ARE you wondering why the sudden increase in fuel prices, when the global barrel price is dropping faster than the rain?
It's Easter again and prices are at a premium for motorists who are planning a getaway. Fortune favours the brave and arrogant.
Oil rich nations, like USA, are super-sensitive to any increase, with public outcry over the slightest gain.
The tradition with our fuel companies is to profiteer at premium holiday periods, regardless.
It shows that the price of fuel here has little or nothing to do with global prices, but is based on demand and supply.
It has slowly gone from the low dollar prices at the lowest of the cycles, to $135.9 in the past fortnight.
It is an unconscionable move to exploit the goodwill and generosity of the holiday, with no thought for the social consequences.
This is exploitation with impunity. Motorists who rely on fuel at regular periods, who travel long distances at long weekends, are subject to the market.
Global oil continues to hover round the $50 a barrel mark. It is half the price it was 12 months ago, when fuel was $1.60 a litre.
Now diesel is cheaper than unleaded, an anomaly without explanation. Half of $1.60 is 80 cents.
Why isn't this rort addressed by the ACCC, the government body which scrutinises all business suspected of profiteering? Is it merely an enigma to be solved, or dissolved for all the good it does?
Why is it impotent?
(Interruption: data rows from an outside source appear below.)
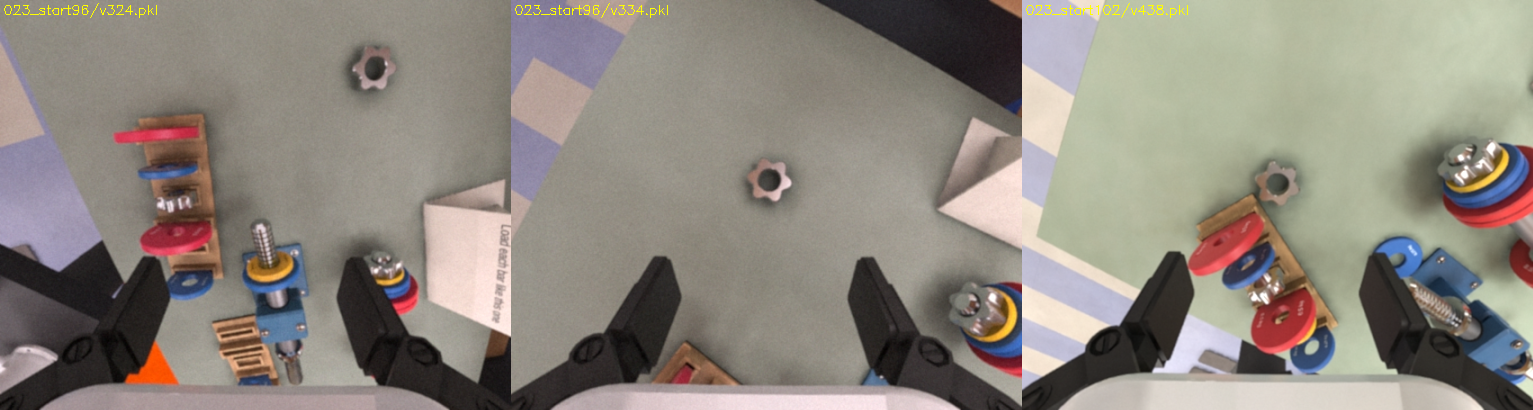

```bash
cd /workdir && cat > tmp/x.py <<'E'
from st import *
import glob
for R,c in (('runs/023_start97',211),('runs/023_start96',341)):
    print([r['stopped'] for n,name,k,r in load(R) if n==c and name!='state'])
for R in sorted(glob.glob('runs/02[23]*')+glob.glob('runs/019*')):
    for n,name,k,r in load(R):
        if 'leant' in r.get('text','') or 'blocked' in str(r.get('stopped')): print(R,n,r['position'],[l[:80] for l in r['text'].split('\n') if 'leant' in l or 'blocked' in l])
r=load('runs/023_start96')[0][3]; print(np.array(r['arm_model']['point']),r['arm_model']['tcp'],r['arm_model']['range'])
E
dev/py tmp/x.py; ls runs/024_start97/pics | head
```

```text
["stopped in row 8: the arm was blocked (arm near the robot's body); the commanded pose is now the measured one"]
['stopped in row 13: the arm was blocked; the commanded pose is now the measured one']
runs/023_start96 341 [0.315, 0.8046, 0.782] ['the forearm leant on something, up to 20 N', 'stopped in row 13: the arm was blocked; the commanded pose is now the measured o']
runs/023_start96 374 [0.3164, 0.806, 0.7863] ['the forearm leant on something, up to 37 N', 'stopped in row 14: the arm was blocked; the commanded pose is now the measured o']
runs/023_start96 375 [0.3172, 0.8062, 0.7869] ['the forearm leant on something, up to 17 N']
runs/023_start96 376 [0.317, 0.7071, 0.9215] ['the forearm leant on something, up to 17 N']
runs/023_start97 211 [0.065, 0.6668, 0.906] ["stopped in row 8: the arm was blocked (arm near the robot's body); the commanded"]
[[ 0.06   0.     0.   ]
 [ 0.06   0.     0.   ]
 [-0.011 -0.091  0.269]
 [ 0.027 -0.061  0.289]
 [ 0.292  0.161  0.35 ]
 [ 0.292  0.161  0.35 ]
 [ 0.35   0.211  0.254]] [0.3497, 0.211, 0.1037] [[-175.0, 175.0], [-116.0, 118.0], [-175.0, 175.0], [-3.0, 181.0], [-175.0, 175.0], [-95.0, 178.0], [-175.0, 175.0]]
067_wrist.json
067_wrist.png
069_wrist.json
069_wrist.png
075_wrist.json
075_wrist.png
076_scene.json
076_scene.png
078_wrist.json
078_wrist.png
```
Because the biggest gain is the GST and excise element connected to the higher price, handing both struggling state and federal governments a nice tax profit.
Motorists are sitting ducks, especially those subject to long distance motoring.
All goods and services are subject to the higher fuel price and passed on with any increase, automatically, to the public yet again.
Happy Easter. For those who are financially challenged, travel is not an option. The cost of motoring is becoming a luxury.